= Hip-Hip and Hurrah =

2011–2013 Polish comedy/educational animated series

Hip-Hip and Hurrah (Polish - Hip-Hip i Hurra) is a 2011–2013 Polish award-winning comedy/educational animated series created by Elżbieta Wąsik and produced by the biggest Polish animated studio Studio Miniatur Filmowych and Filmograf company. Series premier at the Polish TV station Kino Polska and is currently airing at TVP ABC and JimJam. Outside of Poland the series also aired on Argentina's TV Pakapaka (the show is known in Argentina as Hip Hip Hurra), Romania, Portugal and Italy. The cast included Grzegorz Kwiecień, Krzysztof Szczerbiński, Joanna Pach and famous Polish celebrity actor Jarosław Boberek as the voices for various secondary characters, most notably Peacock and Hummingbird. Most episodes were written by Elżbieta Wąsik, Maciej Kur and Marcin Graj (who also voiced Hip-Hip in the second season). The series consists of 26 episodes.

== Overview ==
The show is set in a world of talking animals who live like humans. The stories focus on the adventures of a detective duo; Hip-Hip (a pink hippopotamus) and his assistant Hurrah (a purple weasel). The names Hip-Hip and Hurrah may stem from the common English expression: hip hip hooray.

In each episode, the heroes try to solve a mystery that usually concludes with an environmental message for the children, such as how rainbow is created, how children are born, how the flowers feed, where do clouds come from, or simply with habits and nature of particular animals. One episode deals with optical perspective. All animal characters on the show appear to operate by very silly logic (similar to that of Winnie-the-Pooh) and are usually puzzled by the most basic phenomena.

While the series is intended for very young children, it often includes humor intended for adults as well. The style of animation is simple but very artistic.

Many episodes have a subplot that is unrelated to the main mystery. Other episodes have twists on the usual formula – for example in one episode Hip-Hip and Hurra solve the mystery behind a series of crimes early on (as a meta-joke even the end credits start rolling). However, the thief, who turns out to be a magpie, claims she is not responsible for the crimes she committed, and the animals put her on a trial with Hip-Hip as the judge.
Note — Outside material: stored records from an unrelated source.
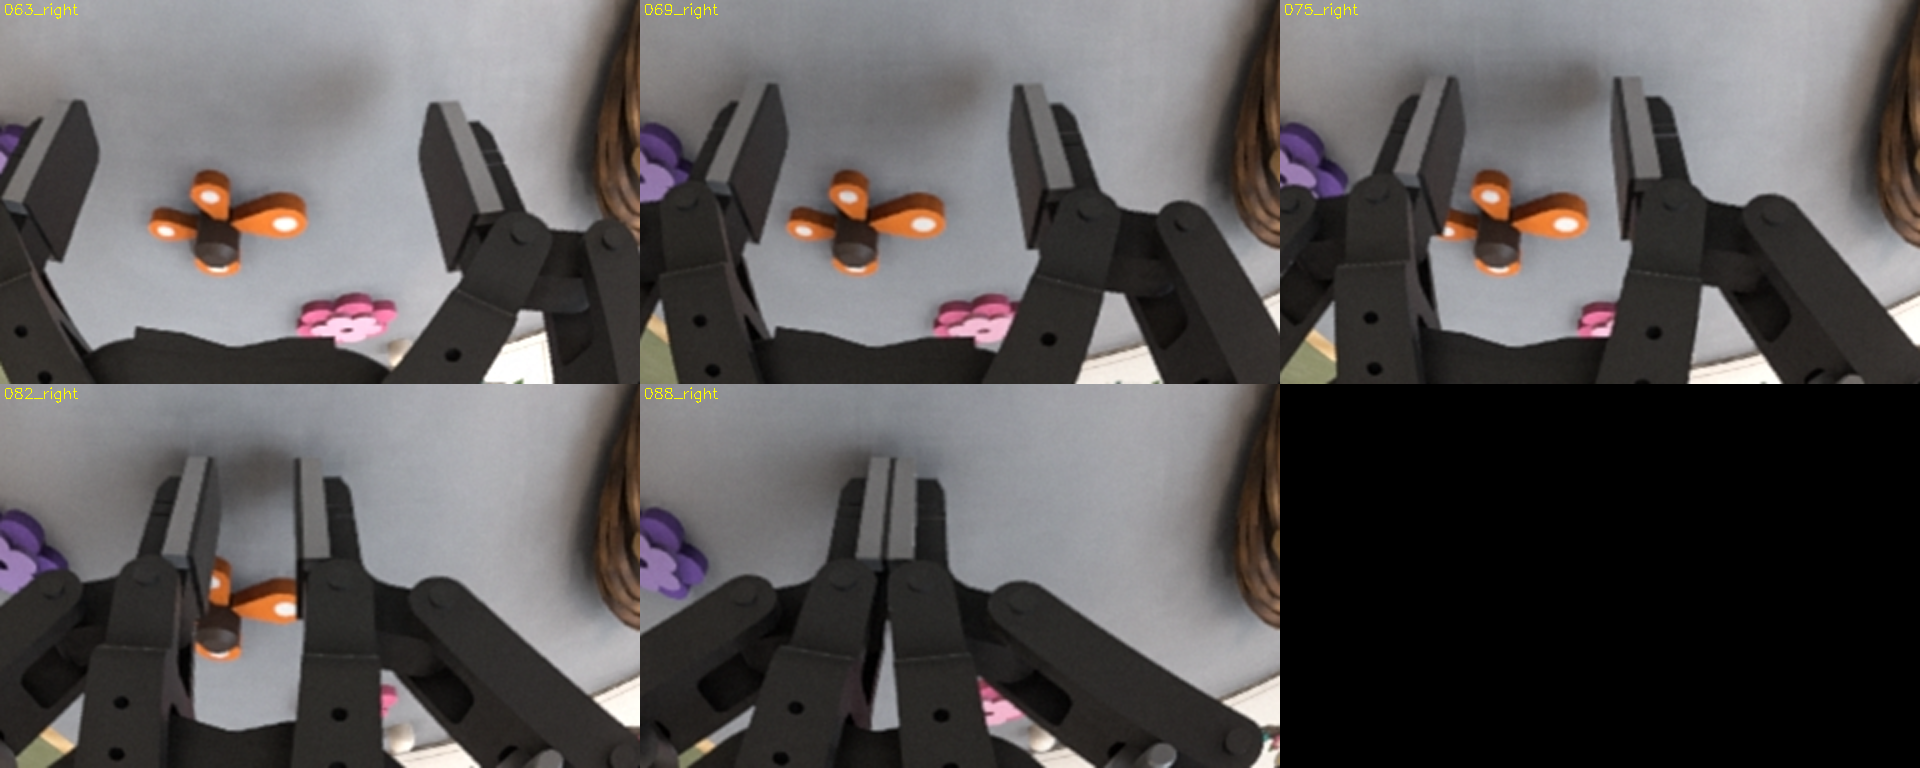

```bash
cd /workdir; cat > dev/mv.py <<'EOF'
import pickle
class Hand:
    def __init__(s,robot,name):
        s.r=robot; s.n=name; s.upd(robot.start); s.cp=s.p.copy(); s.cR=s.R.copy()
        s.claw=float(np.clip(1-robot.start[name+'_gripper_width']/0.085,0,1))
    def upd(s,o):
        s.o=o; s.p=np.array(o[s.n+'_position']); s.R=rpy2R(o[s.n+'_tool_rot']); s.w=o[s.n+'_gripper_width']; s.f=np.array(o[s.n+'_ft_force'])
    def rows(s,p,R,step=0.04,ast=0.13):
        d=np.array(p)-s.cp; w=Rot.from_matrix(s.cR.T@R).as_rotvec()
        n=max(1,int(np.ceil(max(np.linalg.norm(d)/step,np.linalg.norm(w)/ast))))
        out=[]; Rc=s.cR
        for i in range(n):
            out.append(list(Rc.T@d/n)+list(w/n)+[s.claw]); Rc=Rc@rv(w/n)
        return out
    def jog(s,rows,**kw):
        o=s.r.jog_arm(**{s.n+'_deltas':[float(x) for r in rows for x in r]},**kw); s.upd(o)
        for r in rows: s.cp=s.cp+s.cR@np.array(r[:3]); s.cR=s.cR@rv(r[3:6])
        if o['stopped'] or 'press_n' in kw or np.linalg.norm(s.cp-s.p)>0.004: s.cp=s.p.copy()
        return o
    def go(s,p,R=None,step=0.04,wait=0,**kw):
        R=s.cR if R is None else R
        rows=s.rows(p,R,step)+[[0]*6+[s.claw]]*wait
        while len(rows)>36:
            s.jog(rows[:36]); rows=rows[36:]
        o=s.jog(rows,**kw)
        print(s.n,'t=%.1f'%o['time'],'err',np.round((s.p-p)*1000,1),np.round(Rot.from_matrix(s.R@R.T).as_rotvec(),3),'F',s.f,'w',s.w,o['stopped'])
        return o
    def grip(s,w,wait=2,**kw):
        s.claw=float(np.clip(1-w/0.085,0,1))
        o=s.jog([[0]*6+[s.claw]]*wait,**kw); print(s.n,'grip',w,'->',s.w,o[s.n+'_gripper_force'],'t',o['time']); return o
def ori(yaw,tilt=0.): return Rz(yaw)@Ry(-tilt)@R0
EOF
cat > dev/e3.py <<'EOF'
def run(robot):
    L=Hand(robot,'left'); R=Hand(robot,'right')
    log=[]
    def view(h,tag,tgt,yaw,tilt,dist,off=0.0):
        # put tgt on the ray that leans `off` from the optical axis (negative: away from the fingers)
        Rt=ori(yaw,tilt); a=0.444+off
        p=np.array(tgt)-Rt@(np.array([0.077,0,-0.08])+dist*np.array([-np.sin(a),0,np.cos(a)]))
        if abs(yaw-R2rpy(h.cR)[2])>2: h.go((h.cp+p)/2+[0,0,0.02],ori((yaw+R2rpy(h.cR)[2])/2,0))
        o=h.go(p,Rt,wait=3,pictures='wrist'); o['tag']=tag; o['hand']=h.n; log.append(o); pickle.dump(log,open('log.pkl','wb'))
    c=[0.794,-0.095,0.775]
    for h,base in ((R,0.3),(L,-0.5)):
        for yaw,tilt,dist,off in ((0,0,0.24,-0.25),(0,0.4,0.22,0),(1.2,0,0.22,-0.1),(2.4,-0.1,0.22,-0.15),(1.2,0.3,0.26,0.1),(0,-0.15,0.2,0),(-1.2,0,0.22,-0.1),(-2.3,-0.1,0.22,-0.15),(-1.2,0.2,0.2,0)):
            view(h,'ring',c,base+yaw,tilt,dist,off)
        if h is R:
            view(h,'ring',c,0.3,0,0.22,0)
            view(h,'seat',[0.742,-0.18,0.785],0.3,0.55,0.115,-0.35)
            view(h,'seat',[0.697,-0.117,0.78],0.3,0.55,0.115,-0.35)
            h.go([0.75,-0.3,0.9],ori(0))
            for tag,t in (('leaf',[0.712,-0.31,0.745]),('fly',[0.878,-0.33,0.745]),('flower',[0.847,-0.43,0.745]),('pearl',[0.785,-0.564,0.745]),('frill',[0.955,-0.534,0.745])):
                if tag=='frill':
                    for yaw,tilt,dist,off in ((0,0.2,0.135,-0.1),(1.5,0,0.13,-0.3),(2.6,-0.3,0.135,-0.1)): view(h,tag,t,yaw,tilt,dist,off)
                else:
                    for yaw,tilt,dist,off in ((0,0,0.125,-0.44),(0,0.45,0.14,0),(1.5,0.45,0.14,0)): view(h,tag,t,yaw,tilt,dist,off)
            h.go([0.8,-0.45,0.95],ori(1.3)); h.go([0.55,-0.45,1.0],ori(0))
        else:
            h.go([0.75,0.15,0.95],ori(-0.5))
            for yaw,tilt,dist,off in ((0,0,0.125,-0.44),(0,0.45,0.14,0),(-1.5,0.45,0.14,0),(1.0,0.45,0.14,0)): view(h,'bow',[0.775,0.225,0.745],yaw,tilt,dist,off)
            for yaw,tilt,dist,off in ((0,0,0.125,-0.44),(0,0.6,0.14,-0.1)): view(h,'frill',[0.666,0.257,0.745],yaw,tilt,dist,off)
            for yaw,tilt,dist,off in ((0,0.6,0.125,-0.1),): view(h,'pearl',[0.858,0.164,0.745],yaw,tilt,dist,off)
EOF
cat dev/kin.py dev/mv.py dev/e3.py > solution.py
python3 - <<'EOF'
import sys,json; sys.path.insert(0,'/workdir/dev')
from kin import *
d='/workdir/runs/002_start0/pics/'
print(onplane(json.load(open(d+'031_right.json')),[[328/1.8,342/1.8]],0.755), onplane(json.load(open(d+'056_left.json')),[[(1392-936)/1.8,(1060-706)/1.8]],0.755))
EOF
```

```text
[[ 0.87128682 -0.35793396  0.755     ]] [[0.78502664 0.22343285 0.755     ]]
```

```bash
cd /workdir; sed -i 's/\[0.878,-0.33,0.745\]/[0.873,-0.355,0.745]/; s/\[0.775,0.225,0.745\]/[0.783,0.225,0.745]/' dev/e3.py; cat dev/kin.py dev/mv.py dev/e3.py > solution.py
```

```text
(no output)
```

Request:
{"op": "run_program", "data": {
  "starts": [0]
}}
In the end, they all learn that the magpie's actions (stealing shiny objects) were strictly motivated by her instincts, so she can't be punished for her "crimes".

== Characters ==

- Hip-Hip ("Hip" for short) - the main hero, a detective. He is somewhat competent and clumsy at the same time. He has a big crush on Rose but is usually incredibly shy about it. He is bold, fat and eats a lot. He considers himself a master of disguise but they often don't work as well as he was hoping. Most animals in town consider him an authority figure because of all the cases he has solved. He also has a twin sister named Hopla.
- Hurra - Hip-Hip's assistant, a purple, energetic weasel. While often clueless and a bit wacky he usually tries his best to help Hip-Hip solve the mystery. While Hip-Hip usually gets annoyed with him they appear to bond pretty well. Unlike Hip, Hurra isn't shy when it comes to romance.
- Rose the Giraffe - Hip's next-door neighbor who speaks with a French accent. She is very kind and is a professional painter (she paints with her tail). She is a very popular artist as all animals in town appear to be fans of her art. She's Hip-Hip's love interest and appears to have some admiration for him as well. She also work as a nurse.
- Auntie Hen - Hip's landlady. She sometimes serves as the voice of wisdom.
- Misia (Missy) - An ant who lives in Hip-Hip's front packet and is his apprentice. She assists the heroes in some adventures, usually serving as a spy. Despite her ambition, she is very lazy and falls asleep very easily.
- Peacock - narcissistic and obsessed with his tail (which makes an umbrella-like sound each time it opens). He works at the local TV station "Ćwir TV" ("Tweet TV") and is a big celebrity in town.
- Kinga - an attractive mail lady kangaroo and Hurra's girlfriend. She is sweet but very eccentric. Despite being an adult, she lives with her imaginary friend, a flower named Adelka, and usually spends her free time entertaining her.
- Hummingbird - small but aggressive wise guy with an over the top groveling voice which is a parody of Polish actor Witold Pyrkosz.
- The Bear Family - A family of brown bears (depicted as stereotypical people from Praga) who appear once in a while as comedic relief. The family consist of Mr. Bear, his wife and, an adult son referred to as "Synek" ("Sonny Boy") as well three cousins: a polar bear, a sloth bear (who's a dancer from India) and a panda from China.
- Crane - A bank owner and Hip's friend. He panics a lot and easily gets paranoid.
- Gorilla - Another of Hip's friends who loves to drive his scooter. He has a wife and a small child who was born in episode 6.
- Squirrel - She loves to gossip, spread rumors and is often seen spying to see what other animals are doing in their houses.